Fonctionnement, sécurité, efficacité... Tout ce qu'il faut savoir avant de scanner un QR code avec TousAntiCovid dans un restaurant
A partir du 9 juin, pour accéder à l'intérieur d'un restaurant, d'un bar ou d'une salle de sports, les clients devront communiquer leurs coordonnées ou utiliser l'application TousAntiCovid.
Boire un coup à l'abri des intempéries, c'est pour demain. A partir du mercredi 9 juin, de nombreux lieux fermés depuis des mois, comme les salles de sports ou les bars, pourront à nouveau accueillir du public en intérieur. Mais cette réouverture s'accompagne d'un protocole sanitaire supplémentaire : pour accéder à ces lieux clos, il sera nécessaire de s'inscrire dans un carnet permettant d'être contacté en cas de contamination.

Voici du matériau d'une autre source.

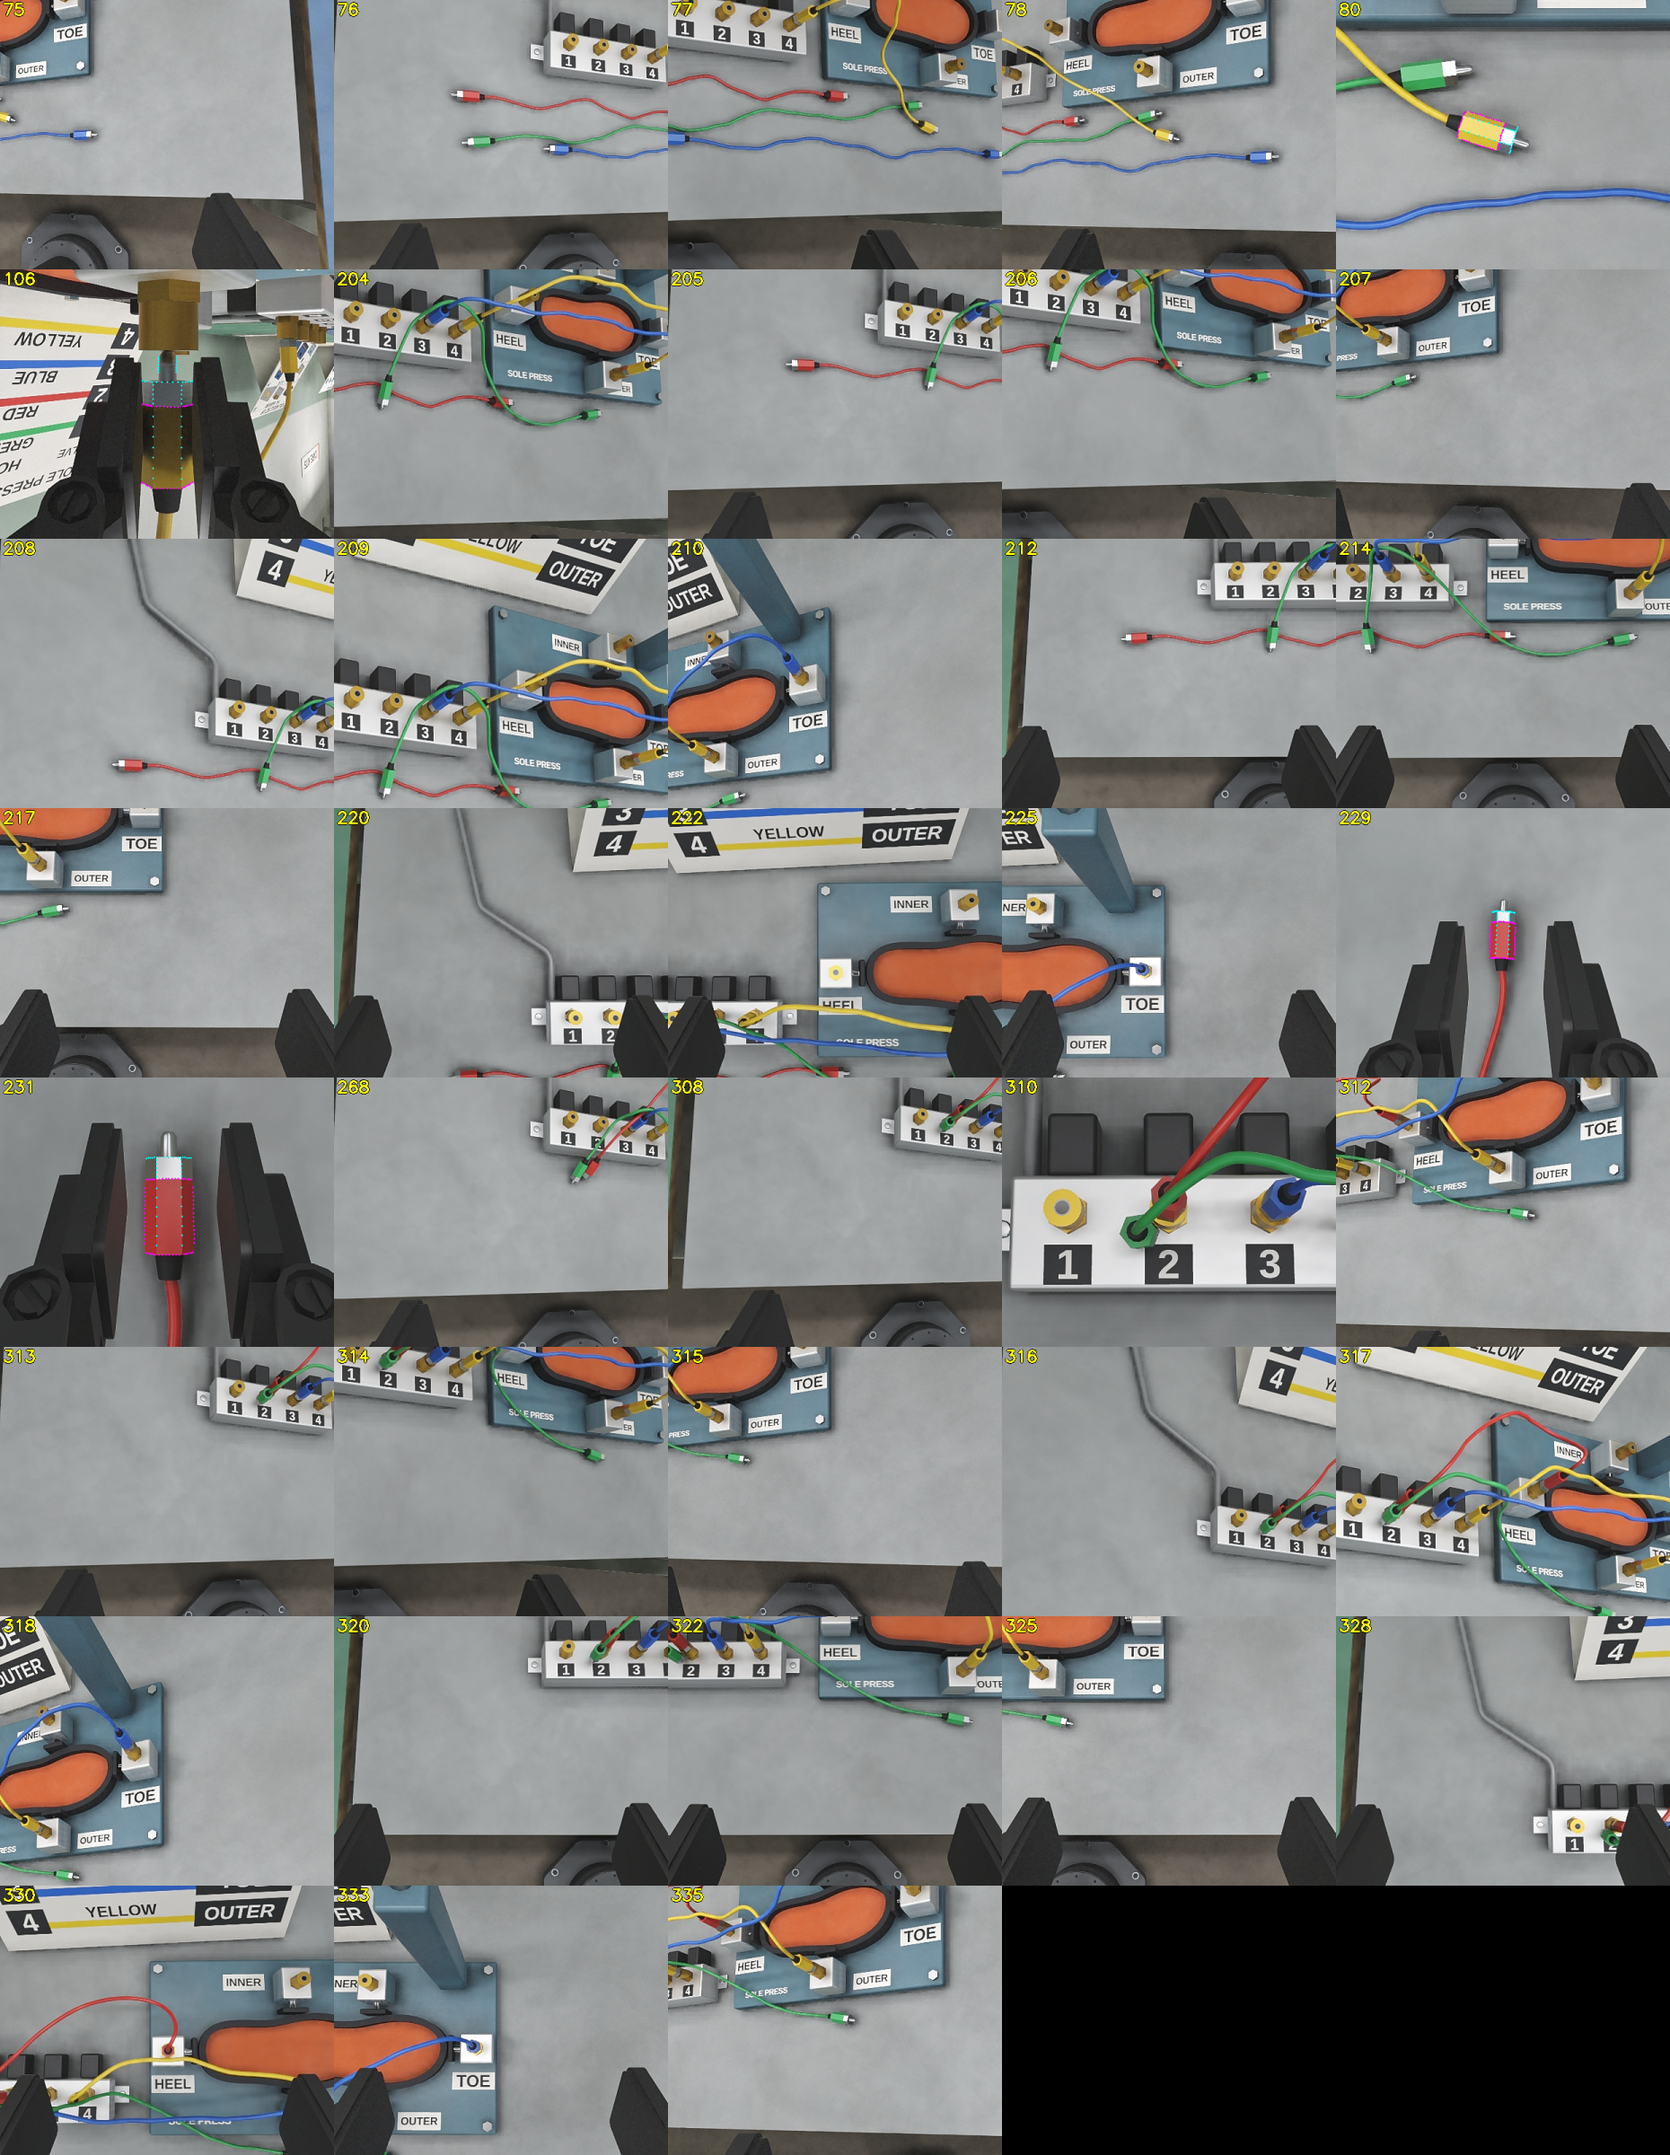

Déjà expérimentée à l'automne dernier, cette mesure se modernise avec l'arrivée de l'été, puisque vous pourrez utiliser l'application TousAntiCovid pour scanner un QR code dans ces établissements. Attention : ce système est différent de celui du pass sanitaire, qui vise à attester d'une vaccination, d'un test de dépistage négatif ou d'un rétablissement du Covid-19 pour accéder à certains grands événements.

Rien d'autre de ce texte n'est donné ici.